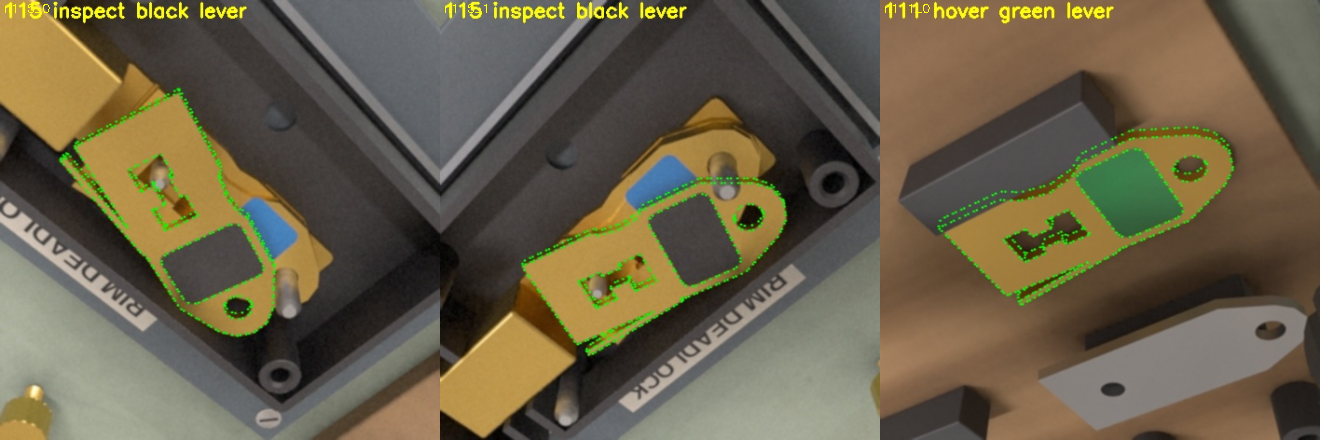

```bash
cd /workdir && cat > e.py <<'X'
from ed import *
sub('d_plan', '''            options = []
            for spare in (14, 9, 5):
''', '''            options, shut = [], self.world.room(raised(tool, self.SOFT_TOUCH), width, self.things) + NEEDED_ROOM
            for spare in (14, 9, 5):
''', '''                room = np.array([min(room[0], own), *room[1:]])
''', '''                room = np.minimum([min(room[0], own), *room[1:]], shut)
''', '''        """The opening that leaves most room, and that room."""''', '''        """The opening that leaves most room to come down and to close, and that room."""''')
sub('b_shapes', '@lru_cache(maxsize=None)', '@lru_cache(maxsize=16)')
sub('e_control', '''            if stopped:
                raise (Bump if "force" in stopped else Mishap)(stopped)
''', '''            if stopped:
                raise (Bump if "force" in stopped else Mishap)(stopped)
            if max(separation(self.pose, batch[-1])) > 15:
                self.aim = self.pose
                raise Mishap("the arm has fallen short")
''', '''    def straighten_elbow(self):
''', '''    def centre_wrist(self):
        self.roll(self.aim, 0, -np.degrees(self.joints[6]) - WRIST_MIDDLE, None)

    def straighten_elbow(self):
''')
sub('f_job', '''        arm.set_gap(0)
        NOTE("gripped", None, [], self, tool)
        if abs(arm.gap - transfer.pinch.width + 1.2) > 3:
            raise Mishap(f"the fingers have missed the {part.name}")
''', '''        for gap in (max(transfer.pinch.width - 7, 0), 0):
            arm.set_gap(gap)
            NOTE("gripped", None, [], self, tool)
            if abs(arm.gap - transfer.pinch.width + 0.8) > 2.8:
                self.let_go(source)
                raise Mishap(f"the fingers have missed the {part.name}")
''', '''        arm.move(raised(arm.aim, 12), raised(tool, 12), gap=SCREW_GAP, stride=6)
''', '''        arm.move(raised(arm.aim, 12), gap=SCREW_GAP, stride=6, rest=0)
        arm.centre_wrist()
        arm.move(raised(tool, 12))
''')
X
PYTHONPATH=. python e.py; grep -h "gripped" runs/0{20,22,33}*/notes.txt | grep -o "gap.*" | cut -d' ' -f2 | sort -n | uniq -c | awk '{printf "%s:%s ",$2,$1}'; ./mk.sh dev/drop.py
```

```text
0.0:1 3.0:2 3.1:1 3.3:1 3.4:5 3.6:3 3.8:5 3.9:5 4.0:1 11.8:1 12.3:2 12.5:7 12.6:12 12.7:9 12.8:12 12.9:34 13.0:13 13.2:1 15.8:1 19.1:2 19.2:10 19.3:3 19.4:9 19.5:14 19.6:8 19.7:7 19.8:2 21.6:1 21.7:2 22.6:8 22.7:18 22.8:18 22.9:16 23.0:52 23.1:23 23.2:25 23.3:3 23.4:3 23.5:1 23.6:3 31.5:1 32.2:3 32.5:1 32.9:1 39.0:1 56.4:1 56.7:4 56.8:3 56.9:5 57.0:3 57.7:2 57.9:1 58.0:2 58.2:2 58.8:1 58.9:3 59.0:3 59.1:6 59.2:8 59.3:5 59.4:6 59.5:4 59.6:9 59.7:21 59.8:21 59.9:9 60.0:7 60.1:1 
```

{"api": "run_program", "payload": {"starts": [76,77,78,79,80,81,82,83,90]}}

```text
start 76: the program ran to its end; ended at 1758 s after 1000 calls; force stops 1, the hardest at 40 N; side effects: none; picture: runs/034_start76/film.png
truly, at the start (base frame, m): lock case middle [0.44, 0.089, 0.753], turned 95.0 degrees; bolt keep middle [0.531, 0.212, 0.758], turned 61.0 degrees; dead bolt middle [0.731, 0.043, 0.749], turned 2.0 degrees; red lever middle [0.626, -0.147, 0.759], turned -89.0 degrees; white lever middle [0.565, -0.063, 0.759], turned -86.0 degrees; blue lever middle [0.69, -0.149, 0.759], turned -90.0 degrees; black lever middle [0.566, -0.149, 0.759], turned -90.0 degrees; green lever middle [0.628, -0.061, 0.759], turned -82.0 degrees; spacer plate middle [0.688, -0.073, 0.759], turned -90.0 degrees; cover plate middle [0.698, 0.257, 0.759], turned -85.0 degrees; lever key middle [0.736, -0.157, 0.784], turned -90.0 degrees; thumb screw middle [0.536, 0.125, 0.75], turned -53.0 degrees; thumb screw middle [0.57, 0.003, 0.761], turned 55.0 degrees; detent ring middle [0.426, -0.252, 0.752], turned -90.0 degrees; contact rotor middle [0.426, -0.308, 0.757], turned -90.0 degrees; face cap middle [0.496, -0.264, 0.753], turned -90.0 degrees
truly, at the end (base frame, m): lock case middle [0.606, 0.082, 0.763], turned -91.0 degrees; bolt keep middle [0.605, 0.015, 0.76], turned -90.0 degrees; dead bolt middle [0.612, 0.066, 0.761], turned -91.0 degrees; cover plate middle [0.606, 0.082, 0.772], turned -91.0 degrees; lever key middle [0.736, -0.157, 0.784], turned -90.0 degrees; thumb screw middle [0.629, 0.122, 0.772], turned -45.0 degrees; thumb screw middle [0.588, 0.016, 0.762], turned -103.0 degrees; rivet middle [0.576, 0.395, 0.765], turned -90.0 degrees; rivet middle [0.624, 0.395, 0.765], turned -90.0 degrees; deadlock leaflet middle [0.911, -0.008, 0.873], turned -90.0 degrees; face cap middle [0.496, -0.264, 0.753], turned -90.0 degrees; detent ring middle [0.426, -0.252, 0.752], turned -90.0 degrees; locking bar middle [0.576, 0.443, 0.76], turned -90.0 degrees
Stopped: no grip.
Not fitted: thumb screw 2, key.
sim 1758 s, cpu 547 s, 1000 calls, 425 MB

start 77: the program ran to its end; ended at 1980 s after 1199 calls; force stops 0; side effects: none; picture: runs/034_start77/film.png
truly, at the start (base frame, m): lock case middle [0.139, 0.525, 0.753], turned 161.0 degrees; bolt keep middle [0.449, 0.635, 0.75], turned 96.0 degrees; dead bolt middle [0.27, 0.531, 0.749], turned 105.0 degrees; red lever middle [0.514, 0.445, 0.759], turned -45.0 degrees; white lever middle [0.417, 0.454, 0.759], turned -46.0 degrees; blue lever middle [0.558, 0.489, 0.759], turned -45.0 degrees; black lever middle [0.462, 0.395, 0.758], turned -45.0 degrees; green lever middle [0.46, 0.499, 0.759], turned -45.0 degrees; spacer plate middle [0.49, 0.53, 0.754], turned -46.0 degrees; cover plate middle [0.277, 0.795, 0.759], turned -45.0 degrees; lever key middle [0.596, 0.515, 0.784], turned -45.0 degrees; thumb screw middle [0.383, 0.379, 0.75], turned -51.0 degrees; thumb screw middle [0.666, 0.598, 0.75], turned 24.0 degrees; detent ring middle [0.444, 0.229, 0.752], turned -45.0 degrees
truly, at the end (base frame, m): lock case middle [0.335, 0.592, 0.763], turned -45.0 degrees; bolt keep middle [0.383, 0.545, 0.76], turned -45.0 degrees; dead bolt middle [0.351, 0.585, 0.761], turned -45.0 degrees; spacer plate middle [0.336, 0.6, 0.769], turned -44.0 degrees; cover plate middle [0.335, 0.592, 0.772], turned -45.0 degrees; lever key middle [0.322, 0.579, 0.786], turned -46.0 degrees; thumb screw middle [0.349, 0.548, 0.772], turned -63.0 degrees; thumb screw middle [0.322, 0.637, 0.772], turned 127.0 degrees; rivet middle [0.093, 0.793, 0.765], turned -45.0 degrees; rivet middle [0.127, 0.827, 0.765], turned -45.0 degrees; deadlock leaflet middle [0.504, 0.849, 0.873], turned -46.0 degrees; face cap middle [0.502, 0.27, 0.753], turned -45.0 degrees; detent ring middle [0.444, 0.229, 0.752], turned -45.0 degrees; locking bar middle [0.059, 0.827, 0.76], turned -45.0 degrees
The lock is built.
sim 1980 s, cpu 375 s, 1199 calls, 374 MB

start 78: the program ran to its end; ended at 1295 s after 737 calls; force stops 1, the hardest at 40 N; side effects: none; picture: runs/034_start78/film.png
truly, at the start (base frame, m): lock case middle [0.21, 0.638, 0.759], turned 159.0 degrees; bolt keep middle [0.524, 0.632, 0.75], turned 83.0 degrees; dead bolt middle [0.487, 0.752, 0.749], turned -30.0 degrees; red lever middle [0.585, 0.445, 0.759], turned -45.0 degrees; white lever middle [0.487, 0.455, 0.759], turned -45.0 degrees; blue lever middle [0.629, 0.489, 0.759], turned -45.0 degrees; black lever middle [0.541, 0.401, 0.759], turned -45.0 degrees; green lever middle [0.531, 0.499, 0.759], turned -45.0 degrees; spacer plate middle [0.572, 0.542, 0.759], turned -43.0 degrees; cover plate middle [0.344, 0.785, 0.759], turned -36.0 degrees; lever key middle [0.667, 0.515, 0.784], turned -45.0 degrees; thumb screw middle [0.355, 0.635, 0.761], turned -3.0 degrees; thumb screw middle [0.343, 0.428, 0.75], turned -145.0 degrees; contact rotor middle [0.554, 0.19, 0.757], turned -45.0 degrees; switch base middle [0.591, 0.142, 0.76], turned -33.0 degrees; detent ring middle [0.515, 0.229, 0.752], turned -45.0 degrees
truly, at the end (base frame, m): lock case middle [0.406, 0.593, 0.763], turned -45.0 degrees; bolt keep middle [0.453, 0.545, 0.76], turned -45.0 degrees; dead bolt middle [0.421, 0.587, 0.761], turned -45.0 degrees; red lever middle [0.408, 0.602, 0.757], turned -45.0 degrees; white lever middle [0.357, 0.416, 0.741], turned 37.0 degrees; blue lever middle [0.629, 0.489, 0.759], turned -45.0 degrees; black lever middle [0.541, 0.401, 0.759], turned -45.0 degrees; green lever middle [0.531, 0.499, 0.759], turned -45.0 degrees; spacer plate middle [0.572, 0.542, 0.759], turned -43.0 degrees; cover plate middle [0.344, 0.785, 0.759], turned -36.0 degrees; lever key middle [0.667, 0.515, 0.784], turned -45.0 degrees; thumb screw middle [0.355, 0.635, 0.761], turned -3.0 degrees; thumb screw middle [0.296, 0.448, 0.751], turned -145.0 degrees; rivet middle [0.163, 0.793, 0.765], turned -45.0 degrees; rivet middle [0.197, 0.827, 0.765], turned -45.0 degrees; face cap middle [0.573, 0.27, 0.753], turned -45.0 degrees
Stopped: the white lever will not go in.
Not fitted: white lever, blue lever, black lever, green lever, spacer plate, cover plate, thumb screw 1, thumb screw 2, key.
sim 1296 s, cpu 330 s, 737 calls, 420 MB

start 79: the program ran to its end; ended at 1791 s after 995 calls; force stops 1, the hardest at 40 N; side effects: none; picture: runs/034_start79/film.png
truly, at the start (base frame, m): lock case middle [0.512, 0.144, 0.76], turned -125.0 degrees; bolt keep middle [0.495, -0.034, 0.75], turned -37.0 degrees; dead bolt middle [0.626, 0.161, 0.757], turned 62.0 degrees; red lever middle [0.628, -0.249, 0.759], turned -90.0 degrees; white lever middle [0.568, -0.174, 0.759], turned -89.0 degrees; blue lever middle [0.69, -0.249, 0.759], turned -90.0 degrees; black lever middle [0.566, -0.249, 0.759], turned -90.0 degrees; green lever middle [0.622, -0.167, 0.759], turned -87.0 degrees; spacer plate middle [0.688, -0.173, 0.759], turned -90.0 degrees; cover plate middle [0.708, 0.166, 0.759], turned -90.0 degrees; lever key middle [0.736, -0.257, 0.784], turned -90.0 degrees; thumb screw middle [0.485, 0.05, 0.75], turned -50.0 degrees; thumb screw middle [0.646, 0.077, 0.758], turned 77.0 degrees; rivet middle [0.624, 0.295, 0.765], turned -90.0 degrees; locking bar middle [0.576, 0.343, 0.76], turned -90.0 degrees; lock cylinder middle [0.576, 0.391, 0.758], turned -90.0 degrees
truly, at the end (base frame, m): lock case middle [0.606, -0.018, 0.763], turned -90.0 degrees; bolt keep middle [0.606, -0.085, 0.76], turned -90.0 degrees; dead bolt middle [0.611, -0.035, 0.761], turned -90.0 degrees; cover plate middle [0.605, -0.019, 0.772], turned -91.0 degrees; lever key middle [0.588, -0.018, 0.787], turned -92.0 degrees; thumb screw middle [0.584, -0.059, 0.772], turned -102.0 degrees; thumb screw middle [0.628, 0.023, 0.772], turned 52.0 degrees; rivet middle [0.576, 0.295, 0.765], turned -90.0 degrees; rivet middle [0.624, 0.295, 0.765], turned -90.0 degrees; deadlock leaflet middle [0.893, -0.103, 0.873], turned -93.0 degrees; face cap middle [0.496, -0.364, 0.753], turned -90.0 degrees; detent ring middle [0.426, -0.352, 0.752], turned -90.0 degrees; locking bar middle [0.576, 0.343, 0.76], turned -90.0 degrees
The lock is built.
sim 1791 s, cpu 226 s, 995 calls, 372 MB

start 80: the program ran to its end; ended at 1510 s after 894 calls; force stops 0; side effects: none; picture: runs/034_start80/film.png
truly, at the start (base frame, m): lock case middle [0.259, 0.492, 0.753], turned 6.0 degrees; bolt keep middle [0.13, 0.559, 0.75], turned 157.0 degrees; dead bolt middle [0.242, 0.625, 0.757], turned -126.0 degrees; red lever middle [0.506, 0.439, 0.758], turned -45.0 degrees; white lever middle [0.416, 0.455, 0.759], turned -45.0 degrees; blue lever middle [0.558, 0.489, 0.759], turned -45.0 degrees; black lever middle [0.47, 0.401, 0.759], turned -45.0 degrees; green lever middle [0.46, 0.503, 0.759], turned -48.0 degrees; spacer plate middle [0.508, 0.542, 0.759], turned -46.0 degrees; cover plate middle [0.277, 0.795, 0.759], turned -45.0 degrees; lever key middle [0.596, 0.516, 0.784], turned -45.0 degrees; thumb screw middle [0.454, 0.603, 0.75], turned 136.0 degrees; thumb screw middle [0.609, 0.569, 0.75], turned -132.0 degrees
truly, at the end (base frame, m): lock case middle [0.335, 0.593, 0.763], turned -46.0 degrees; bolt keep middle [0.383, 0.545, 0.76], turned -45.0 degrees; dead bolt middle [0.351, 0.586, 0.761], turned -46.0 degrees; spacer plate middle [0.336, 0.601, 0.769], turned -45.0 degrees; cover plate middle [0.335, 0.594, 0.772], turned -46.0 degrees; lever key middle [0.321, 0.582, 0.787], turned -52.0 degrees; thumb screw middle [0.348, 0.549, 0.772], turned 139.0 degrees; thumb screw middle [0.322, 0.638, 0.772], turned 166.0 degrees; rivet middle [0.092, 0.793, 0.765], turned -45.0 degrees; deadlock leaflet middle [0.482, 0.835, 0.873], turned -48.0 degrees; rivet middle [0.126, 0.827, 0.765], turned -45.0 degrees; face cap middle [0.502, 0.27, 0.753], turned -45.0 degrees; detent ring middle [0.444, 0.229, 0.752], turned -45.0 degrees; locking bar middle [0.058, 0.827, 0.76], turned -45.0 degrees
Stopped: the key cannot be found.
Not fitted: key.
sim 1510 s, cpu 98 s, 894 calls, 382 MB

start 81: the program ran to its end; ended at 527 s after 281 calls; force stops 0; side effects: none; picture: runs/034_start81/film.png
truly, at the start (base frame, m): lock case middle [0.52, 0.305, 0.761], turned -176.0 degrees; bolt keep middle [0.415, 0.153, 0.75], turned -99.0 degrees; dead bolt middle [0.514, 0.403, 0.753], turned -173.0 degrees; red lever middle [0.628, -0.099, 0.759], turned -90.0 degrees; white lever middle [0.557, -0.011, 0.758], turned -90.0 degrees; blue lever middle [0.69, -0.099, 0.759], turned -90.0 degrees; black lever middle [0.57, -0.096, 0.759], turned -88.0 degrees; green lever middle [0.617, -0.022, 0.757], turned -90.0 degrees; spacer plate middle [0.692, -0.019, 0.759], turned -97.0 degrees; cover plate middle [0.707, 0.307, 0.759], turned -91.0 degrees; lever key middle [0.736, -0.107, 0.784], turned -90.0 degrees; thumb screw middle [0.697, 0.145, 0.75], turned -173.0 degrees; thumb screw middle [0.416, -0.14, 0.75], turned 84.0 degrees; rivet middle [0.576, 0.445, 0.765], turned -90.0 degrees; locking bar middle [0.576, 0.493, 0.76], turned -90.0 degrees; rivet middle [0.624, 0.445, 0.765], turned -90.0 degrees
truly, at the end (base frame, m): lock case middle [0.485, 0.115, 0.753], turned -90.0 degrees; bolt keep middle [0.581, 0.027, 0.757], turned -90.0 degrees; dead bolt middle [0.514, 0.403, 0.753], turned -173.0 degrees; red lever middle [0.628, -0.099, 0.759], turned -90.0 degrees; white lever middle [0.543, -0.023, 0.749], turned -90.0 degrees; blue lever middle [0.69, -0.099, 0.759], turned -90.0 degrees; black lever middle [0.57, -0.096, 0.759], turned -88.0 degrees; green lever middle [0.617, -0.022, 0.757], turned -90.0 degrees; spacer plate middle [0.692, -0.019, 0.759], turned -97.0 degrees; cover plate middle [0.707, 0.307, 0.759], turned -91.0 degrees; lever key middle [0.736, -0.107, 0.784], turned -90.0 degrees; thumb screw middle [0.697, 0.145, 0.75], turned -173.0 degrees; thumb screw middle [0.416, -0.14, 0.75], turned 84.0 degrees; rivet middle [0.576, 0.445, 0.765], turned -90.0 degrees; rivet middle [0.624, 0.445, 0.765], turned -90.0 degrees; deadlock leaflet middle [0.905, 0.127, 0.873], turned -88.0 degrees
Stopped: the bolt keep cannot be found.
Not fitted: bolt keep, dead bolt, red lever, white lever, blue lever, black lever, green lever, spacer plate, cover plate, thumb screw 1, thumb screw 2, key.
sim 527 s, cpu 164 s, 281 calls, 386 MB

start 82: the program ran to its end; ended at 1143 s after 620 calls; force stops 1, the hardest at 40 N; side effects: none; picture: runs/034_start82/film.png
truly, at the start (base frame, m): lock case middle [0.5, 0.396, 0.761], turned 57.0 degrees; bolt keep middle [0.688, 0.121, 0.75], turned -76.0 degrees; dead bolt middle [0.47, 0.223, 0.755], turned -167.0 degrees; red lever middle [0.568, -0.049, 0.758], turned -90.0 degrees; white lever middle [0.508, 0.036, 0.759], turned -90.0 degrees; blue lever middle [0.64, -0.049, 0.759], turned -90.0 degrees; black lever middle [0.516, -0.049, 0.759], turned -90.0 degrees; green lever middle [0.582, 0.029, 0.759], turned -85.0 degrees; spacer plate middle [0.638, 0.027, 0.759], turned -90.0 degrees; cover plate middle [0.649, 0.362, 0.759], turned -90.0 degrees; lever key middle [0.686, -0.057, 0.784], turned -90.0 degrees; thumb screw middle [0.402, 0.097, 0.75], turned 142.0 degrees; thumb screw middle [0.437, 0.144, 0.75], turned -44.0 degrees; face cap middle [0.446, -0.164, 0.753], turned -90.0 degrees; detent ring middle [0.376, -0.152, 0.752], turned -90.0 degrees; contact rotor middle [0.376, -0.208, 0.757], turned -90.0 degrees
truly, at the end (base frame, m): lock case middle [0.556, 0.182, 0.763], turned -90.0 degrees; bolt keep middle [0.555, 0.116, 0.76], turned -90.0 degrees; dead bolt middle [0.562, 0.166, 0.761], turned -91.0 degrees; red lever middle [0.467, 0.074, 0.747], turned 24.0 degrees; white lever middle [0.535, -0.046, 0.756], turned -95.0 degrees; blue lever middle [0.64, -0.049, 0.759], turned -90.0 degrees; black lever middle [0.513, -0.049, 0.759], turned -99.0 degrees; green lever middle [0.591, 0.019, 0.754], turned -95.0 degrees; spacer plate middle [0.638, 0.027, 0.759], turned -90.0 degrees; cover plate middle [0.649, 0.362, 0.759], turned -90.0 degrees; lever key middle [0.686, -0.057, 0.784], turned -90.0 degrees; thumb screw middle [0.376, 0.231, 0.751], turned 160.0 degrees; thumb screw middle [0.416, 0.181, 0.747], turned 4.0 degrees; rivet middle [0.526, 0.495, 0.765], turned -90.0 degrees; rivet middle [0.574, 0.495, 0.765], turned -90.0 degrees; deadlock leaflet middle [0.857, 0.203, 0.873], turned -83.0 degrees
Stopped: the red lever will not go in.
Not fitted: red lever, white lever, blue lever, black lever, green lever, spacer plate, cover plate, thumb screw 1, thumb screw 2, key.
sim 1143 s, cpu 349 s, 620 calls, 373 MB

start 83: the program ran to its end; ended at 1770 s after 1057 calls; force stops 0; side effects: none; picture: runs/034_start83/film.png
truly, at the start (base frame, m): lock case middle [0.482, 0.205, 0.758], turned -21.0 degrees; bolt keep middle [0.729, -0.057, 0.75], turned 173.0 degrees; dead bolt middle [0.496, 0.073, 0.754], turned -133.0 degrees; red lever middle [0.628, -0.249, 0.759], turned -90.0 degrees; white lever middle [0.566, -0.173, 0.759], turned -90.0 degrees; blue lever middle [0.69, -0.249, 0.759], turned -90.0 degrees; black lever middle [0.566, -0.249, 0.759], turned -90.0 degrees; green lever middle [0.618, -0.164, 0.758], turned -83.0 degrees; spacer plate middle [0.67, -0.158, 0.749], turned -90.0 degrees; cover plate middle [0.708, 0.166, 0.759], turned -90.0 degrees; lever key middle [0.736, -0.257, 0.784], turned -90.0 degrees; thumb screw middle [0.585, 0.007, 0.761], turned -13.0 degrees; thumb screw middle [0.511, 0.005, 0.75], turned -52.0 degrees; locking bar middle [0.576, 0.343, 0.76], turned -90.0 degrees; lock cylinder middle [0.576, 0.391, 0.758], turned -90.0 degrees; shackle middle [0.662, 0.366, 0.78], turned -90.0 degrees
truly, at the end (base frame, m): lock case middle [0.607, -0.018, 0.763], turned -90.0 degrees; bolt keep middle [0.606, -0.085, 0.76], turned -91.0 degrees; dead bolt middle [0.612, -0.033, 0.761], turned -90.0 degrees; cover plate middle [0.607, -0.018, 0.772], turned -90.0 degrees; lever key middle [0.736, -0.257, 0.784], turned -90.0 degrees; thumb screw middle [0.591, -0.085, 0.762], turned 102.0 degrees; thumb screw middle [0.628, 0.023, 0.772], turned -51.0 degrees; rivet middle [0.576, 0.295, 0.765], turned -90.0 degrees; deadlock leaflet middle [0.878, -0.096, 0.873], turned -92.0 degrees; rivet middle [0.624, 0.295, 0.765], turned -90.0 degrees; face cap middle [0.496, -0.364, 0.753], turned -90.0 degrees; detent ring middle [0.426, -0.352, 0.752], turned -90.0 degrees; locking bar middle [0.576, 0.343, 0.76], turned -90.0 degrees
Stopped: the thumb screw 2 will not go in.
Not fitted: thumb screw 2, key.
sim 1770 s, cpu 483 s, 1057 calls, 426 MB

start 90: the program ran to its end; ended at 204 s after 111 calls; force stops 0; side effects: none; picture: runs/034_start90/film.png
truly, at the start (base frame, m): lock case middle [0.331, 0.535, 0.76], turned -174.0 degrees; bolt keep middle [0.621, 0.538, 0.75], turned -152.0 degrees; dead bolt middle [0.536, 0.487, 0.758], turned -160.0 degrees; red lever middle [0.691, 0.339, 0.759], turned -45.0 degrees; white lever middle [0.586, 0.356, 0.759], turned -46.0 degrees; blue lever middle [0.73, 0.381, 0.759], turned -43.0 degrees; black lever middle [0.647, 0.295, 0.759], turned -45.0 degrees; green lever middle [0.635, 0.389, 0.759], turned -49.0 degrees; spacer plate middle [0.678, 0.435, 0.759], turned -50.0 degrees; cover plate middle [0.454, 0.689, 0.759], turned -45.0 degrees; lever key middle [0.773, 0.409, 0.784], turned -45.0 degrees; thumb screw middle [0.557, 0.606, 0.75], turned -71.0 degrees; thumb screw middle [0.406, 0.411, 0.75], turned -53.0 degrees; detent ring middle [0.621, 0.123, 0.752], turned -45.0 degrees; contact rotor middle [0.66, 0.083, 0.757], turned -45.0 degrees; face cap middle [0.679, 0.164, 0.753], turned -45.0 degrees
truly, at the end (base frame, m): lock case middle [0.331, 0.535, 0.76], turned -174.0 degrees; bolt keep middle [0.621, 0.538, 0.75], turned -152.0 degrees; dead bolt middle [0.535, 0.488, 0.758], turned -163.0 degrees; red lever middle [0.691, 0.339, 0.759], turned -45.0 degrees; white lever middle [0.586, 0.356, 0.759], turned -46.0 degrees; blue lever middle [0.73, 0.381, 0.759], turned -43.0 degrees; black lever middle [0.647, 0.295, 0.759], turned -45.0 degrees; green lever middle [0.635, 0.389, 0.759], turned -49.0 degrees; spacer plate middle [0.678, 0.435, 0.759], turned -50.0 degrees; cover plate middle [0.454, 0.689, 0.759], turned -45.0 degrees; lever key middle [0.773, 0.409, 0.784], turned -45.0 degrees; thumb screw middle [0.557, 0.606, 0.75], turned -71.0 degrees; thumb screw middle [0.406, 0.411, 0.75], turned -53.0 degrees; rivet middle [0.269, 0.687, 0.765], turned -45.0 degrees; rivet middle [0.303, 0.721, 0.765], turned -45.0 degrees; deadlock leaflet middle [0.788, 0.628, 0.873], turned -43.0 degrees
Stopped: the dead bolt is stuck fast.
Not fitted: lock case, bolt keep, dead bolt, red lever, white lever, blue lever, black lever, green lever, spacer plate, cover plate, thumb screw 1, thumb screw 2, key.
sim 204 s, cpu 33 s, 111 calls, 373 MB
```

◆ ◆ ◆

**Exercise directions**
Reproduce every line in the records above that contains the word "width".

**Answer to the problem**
''', '''            options, shut = [], self.world.room(raised(tool, self.SOFT_TOUCH), width, self.things) + NEEDED_ROOM
        if abs(arm.gap - transfer.pinch.width + 1.2) > 3:
''', '''        for gap in (max(transfer.pinch.width - 7, 0), 0):
            if abs(arm.gap - transfer.pinch.width + 0.8) > 2.8:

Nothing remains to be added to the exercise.